Se inúmeros artistas da música popular brasileira acabaram por deixar suas obras muito parecidas, oferecendo ao público um repertório “mais do mesmo”, que se configura em estéticas sempre iguais e uma reprodução do que já foi feito, Caetano inova na hora de agregar novos valores à sua essência e unir isso na hora da criação. Pós-moderno? Analisando de diferentes perspectivas eu diria que sim, contento identidades fragmentadas por toda a sua carreira, mas, se diferenciando no que diz respeito a sua essência. Caetano Veloso é por natureza um provocador, que leva o público a refletir através do que produz e mais ainda do que agrega.
Hoje, Caetano completa 70 anos. Muito provavelmente deve está acontecendo comemorações em Santo Amaro, cidade onde nasceu, como em todo o resto do Brasil. Aqui, meu vizinho que sempre escuta Pink Floyd, resolveu colocar hoje, na maior altura, diga-se de passagem, “O Samba e O Tango”, música que abre o disco “Fina Estampa Ao Vivo”. A primeira vez que ouvi Caetano foi em 1998, logo quando ele lançou “Livros”. A faixa 9 do disco, é o poema “O Navio Negreiro”, de Castro Alves, musicado por ele e com participação de Maria Bethânia. Na época em que o ouvi pela primeira vez, tinha oito anos de idade e foi o primeiro grande poema que decorei. Naquele momento, mesmo sem ter total consciência, Castro Alves tinha entrado de vez para minha vida e Caetano, talvez, ainda mais. Quatorze anos após o primeiro contato, eu o saúdo no dia de hoje, pela sua obra, pela sua genialidade, pela sua capacidade de ser agente modificador reflexivo no dia a dia das pessoas. Narcisista ou não, Caetano é um dos maiores expoentes da música brasileira e seu aniversário deve sim, ser comemorado com pretensão.

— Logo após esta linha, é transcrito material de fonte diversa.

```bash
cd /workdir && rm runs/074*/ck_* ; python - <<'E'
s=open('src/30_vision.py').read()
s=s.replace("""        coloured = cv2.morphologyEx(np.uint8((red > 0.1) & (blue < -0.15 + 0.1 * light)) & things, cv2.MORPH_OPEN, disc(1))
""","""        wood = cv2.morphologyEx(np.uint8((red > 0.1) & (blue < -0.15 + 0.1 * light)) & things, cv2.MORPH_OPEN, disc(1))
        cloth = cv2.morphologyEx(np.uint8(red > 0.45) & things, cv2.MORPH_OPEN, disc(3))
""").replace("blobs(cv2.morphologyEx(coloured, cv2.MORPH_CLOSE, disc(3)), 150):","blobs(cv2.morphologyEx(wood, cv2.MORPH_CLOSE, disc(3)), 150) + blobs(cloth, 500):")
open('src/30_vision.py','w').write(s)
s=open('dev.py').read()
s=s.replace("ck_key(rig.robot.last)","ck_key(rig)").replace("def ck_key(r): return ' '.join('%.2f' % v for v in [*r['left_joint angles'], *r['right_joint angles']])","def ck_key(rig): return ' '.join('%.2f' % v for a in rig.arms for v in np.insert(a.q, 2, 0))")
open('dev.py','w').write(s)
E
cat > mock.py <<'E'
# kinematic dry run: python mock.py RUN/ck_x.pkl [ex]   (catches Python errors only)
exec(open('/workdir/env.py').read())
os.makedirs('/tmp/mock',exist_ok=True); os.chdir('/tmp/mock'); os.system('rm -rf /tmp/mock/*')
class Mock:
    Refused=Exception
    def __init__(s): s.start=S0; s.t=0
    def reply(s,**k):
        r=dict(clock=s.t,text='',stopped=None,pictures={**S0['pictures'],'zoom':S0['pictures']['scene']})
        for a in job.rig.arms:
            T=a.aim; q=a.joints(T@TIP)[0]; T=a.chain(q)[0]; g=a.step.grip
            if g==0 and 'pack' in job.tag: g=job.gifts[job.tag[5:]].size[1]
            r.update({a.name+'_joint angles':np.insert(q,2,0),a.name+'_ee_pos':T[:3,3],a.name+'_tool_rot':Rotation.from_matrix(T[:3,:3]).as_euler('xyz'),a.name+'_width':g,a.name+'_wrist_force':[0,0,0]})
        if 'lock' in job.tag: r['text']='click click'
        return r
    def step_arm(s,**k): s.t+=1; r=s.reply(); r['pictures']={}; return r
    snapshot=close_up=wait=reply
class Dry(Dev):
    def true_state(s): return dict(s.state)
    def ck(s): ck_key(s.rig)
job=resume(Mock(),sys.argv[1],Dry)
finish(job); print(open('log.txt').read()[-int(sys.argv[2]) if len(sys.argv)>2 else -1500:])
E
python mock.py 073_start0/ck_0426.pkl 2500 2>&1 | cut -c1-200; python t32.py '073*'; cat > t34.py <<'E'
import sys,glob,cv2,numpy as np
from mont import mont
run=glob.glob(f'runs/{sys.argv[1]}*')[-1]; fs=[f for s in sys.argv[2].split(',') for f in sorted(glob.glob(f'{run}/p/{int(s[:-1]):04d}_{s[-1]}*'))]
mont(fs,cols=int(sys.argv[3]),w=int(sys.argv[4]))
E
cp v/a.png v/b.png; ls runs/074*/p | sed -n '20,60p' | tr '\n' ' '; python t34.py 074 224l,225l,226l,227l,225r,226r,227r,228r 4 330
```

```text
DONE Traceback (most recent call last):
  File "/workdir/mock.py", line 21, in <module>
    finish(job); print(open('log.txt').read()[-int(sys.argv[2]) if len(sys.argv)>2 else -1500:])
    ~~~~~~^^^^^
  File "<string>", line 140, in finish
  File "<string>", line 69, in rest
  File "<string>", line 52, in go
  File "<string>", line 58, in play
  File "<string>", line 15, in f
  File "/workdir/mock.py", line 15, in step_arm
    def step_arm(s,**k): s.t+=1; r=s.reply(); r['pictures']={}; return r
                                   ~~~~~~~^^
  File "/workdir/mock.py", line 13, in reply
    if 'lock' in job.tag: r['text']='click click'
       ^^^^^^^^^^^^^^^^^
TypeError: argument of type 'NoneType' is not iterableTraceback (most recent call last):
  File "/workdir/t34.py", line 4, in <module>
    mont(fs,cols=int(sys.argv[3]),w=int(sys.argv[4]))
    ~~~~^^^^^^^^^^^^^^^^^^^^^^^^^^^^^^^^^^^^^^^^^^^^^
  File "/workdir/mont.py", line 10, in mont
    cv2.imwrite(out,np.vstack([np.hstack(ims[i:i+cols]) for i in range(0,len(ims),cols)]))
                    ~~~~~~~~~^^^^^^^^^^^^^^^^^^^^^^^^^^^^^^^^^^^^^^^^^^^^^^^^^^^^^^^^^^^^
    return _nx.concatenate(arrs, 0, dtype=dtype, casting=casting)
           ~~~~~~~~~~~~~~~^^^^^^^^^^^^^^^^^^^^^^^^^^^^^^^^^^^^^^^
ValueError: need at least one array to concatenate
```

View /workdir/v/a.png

“Discretamente, no Verbo. Quero que todo mundo que gosta de mim de verdade fique sabendo que eu quero ficar mais tempo na Bahia que em qualquer outro lugar. Quero, se possível, trabalhar aqui mesmo e só sair pra dar umas olhadas aqui e ali. Era o que eu queria fazer desde sempre. Eu gosto mesmo é daqui da Cidade do Salvador. Quero que todo mundo saiba que eu continuo achando João Gilberto o maior artista brasileiro e que tudo mais vá pro inferno. Beijos”.
Caetano Veloso em entrevista ao Verbo Encantado, Salvador, 1972.